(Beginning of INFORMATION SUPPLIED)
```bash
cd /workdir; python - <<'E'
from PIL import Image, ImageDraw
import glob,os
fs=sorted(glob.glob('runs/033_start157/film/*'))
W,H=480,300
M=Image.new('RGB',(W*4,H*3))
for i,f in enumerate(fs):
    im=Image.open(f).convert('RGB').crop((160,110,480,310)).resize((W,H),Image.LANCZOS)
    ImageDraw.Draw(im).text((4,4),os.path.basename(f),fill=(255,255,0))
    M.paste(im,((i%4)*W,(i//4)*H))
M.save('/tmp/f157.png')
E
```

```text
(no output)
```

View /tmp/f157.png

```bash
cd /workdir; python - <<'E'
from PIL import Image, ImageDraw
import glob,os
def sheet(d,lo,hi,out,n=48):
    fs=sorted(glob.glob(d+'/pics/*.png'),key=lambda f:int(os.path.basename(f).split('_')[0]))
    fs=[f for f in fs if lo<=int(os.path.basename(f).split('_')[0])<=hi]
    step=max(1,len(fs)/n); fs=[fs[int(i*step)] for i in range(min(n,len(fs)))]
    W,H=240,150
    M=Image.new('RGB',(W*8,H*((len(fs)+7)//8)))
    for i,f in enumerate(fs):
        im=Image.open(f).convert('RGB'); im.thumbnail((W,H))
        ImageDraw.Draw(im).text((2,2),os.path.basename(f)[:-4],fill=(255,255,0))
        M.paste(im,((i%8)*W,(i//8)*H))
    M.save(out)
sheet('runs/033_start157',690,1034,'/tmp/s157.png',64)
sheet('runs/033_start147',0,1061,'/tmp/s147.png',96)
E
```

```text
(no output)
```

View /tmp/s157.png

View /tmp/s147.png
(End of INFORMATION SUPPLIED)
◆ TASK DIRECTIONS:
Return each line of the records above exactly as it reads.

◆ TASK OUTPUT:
```bash
cd /workdir; python - <<'E'
from PIL import Image, ImageDraw
import glob,os
fs=sorted(glob.glob('runs/033_start157/film/*'))
W,H=480,300
M=Image.new('RGB',(W*4,H*3))
for i,f in enumerate(fs):
    im=Image.open(f).convert('RGB').crop((160,110,480,310)).resize((W,H),Image.LANCZOS)
    ImageDraw.Draw(im).text((4,4),os.path.basename(f),fill=(255,255,0))
    M.paste(im,((i%4)*W,(i//4)*H))
M.save('/tmp/f157.png')
E
```

```text
(no output)
```

View /tmp/f157.png

```bash
cd /workdir; python - <<'E'
from PIL import Image, ImageDraw
import glob,os
def sheet(d,lo,hi,out,n=48):
    fs=sorted(glob.glob(d+'/pics/*.png'),key=lambda f:int(os.path.basename(f).split('_')[0]))
    fs=[f for f in fs if lo<=int(os.path.basename(f).split('_')[0])<=hi]
    step=max(1,len(fs)/n); fs=[fs[int(i*step)] for i in range(min(n,len(fs)))]
    W,H=240,150
    M=Image.new('RGB',(W*8,H*((len(fs)+7)//8)))
    for i,f in enumerate(fs):
        im=Image.open(f).convert('RGB'); im.thumbnail((W,H))
        ImageDraw.Draw(im).text((2,2),os.path.basename(f)[:-4],fill=(255,255,0))
        M.paste(im,((i%8)*W,(i//8)*H))
    M.save(out)
sheet('runs/033_start157',690,1034,'/tmp/s157.png',64)
sheet('runs/033_start147',0,1061,'/tmp/s147.png',96)
E
```

```text
(no output)
```

View /tmp/s157.png

View /tmp/s147.png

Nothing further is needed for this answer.